Selling 9889 units in the first quarter of this year, Toyota’s Hilux is the most popular of all locally built vehicles on sale in South Africa. The enormous range appeals to many customer needs and price points, with steel-wheel single-cabs and leather-seat equipped double-cabs providing a huge diversity of choice. 

Trailing Toyota is VW and its proudly South African offering is obviously not a bakkie. VW claims both second and fourth most popular locally built vehicles placings, with its Vivo and Polo models.

For the first three months of 2018 VW retailed 7642 Vivos through its dealers, after the cars had been assembled at its Uitenhage facility. The notably more modern Polo didn’t trail its affordable sibling by too much either, with 5995 sales classifying it fourth overall. 

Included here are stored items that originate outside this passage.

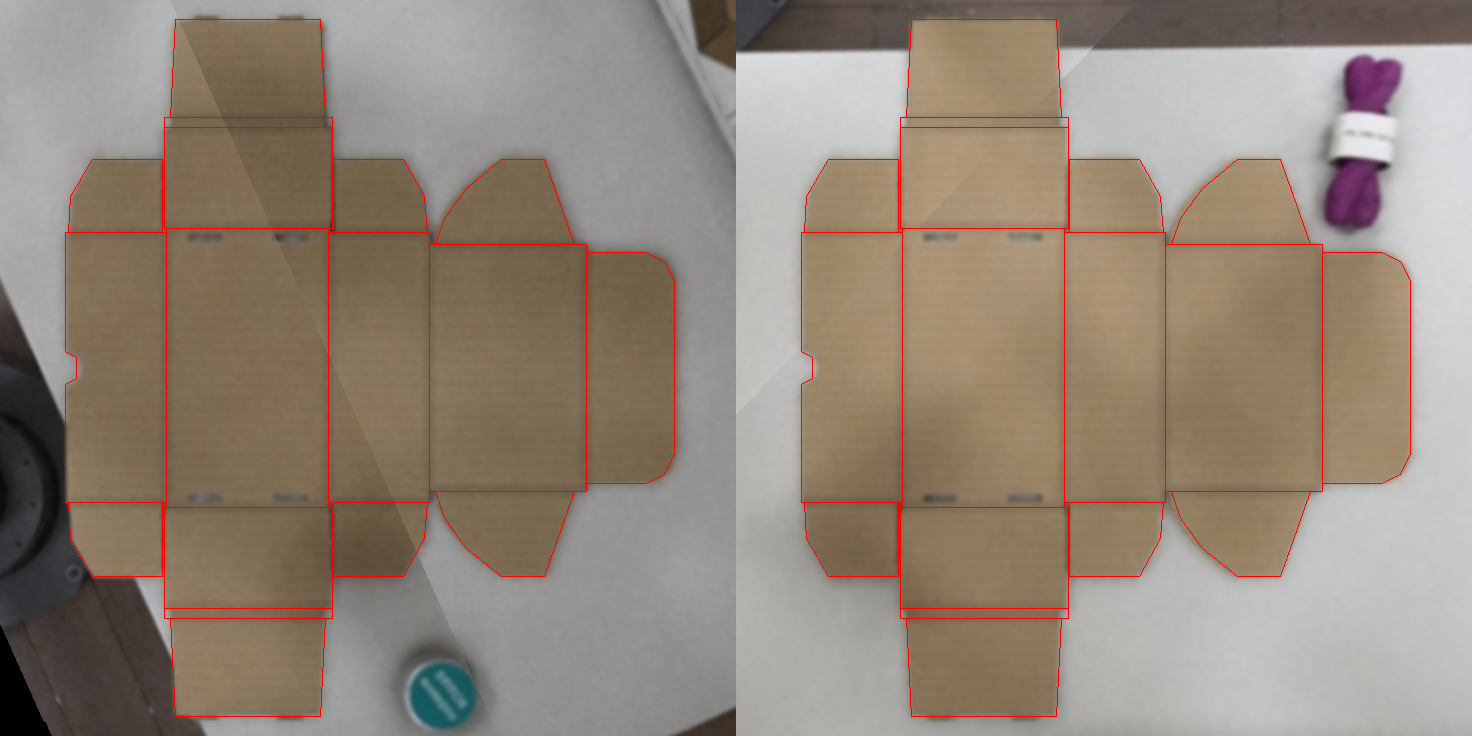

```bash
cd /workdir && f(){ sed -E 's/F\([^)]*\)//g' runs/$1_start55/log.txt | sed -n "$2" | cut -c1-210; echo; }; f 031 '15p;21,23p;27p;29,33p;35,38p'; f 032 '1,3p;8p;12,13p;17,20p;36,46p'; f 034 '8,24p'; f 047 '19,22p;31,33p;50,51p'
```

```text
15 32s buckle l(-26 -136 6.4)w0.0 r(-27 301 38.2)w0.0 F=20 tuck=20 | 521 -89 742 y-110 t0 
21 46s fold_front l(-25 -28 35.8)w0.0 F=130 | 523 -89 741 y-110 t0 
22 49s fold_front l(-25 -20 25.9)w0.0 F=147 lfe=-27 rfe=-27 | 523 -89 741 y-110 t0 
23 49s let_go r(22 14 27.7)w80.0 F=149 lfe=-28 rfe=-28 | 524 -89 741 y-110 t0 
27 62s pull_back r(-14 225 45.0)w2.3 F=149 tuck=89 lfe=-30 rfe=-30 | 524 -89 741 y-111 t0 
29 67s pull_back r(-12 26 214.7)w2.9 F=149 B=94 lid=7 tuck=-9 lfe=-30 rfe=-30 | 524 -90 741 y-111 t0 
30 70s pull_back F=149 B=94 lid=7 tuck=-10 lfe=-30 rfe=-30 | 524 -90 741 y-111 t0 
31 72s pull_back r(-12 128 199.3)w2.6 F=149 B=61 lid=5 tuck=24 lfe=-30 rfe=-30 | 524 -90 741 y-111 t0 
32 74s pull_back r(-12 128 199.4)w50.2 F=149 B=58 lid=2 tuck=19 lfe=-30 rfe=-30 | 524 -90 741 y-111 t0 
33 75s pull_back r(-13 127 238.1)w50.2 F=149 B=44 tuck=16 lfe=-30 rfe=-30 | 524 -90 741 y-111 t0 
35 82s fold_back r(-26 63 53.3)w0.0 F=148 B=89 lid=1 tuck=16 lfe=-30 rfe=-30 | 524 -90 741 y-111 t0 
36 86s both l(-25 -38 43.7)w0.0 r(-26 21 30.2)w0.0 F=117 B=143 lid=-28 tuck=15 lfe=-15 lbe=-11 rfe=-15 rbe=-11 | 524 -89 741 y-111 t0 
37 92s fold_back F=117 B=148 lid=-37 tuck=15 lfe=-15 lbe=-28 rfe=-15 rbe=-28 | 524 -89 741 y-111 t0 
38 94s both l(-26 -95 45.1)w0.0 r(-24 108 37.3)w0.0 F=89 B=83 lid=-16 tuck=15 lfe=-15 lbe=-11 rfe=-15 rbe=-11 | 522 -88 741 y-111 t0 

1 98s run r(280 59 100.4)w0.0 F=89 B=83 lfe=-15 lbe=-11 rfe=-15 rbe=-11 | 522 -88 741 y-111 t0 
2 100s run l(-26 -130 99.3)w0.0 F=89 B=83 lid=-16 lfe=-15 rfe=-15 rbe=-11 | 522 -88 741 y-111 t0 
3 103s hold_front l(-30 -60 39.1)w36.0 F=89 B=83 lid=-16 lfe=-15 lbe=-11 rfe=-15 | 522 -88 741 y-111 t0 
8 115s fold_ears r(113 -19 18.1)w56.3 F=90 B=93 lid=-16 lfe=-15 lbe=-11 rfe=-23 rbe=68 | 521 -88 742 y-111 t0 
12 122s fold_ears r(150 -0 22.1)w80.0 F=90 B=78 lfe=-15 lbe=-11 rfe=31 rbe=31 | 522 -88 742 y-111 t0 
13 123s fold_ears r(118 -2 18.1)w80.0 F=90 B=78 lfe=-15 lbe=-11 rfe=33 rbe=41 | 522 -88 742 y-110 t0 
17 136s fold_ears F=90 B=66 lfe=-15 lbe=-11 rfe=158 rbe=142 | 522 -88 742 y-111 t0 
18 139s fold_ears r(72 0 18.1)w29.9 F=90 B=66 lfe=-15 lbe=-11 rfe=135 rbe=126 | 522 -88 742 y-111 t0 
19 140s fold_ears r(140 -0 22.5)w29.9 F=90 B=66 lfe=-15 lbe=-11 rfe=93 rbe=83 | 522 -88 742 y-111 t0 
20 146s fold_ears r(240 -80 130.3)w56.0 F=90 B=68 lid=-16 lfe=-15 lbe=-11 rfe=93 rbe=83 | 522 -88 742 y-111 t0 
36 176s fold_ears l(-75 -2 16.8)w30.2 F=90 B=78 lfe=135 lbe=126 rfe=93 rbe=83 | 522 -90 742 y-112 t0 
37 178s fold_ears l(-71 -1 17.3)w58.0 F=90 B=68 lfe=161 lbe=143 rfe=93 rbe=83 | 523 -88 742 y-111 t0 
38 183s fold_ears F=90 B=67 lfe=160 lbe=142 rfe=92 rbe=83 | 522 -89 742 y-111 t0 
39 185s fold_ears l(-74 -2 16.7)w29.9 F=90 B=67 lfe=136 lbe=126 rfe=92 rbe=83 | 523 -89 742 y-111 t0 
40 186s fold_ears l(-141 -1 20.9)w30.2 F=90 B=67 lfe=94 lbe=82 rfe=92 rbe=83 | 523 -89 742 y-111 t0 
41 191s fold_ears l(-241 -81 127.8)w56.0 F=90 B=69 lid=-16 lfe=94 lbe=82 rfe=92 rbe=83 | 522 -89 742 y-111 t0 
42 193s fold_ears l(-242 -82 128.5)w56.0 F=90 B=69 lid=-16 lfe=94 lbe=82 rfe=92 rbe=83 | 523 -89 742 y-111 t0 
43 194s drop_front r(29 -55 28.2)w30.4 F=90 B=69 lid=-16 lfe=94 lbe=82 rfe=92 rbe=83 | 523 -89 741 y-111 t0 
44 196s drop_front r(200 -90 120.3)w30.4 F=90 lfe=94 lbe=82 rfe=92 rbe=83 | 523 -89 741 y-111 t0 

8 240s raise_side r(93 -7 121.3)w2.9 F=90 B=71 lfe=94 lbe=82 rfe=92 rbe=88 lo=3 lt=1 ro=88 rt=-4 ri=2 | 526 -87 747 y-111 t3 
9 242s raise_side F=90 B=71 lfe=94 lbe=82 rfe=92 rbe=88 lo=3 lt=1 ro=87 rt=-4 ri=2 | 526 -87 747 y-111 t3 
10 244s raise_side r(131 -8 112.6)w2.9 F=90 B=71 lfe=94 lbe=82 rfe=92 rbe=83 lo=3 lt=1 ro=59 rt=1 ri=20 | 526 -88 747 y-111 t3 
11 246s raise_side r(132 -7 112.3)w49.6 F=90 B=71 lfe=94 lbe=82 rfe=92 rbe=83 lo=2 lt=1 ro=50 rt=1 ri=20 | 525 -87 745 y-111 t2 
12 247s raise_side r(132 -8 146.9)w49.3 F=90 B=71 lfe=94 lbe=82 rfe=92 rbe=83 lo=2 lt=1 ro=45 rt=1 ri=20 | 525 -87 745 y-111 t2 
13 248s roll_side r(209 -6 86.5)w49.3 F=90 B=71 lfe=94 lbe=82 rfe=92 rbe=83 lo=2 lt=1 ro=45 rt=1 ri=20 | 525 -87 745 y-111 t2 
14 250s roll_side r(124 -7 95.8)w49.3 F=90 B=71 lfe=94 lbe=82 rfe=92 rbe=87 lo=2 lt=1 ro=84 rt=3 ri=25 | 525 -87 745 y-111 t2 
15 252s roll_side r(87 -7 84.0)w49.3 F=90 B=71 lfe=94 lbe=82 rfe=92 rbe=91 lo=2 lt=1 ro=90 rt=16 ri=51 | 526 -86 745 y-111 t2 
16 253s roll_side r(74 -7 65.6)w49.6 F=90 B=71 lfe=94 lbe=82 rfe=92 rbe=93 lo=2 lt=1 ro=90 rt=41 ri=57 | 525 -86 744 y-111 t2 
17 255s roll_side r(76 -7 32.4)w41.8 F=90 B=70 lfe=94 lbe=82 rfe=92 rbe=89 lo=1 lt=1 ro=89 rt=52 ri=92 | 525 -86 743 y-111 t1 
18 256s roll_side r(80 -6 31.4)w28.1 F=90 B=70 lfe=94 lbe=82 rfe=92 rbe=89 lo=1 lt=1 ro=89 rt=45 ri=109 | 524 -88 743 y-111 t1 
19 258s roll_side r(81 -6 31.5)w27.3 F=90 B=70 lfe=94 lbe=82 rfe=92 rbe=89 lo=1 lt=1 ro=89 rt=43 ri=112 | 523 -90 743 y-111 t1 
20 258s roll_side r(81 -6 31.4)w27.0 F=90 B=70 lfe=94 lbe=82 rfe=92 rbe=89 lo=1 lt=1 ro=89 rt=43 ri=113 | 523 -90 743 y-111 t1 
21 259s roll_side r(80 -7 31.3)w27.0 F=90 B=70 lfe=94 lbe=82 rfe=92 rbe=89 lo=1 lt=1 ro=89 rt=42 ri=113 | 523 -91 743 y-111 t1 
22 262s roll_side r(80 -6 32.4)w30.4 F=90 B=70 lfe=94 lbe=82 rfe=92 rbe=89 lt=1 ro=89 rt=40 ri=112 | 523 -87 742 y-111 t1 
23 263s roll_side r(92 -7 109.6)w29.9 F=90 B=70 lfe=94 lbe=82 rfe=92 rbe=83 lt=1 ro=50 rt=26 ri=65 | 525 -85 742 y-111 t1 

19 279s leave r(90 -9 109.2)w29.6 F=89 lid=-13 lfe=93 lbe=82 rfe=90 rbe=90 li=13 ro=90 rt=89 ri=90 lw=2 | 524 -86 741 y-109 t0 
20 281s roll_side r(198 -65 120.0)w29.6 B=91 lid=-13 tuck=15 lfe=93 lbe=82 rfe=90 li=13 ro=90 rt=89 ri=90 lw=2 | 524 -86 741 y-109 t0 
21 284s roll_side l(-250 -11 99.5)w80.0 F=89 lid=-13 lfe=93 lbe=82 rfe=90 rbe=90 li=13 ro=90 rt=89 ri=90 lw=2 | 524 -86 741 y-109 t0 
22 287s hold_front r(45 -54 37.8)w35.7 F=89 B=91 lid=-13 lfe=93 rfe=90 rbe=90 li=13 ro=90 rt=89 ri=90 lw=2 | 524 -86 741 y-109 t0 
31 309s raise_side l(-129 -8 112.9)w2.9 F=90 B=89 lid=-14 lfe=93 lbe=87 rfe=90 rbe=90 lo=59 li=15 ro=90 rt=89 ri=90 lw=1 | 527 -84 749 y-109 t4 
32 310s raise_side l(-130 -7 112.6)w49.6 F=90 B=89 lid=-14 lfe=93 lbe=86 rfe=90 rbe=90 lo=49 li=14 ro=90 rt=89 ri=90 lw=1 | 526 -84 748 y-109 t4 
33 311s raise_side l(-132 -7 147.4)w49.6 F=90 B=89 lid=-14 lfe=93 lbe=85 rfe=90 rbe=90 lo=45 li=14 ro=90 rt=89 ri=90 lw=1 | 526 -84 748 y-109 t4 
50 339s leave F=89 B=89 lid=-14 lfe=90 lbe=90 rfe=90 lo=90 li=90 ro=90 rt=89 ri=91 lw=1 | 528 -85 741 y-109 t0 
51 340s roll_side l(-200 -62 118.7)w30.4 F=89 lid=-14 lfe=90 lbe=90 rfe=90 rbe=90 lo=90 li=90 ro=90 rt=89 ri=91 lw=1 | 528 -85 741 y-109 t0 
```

In third place, between the generations of Polo, is Ford’s Ranger bakkie. The Toyota Hilux’s most credible rival in terms of outright sales momentum, 6775 Rangers were delivered to new owners in South Africa over the duration of Q1.

It’s an impressive number and with a range (no pun intended) nearly the same size as Hilux, a sales comparison between these two locally built bakkies is obvious. That said, the Toyota finished Q1 with Hilux outselling Ranger by 31.5%. 

Rounding out the top five list for most popular locally built vehicles is Nissan. Over many decades its 1400 Champ defied an ageing design to remain South Africa’s favourite compact bakkie and that legacy has been inherited and well defended by NP200.

In fact, Nissan is the only manufacturer who still markets a compact bakkie in South Africa – hence it has the entire market to itself and turned a tidy total of 4837 units from January to March this year.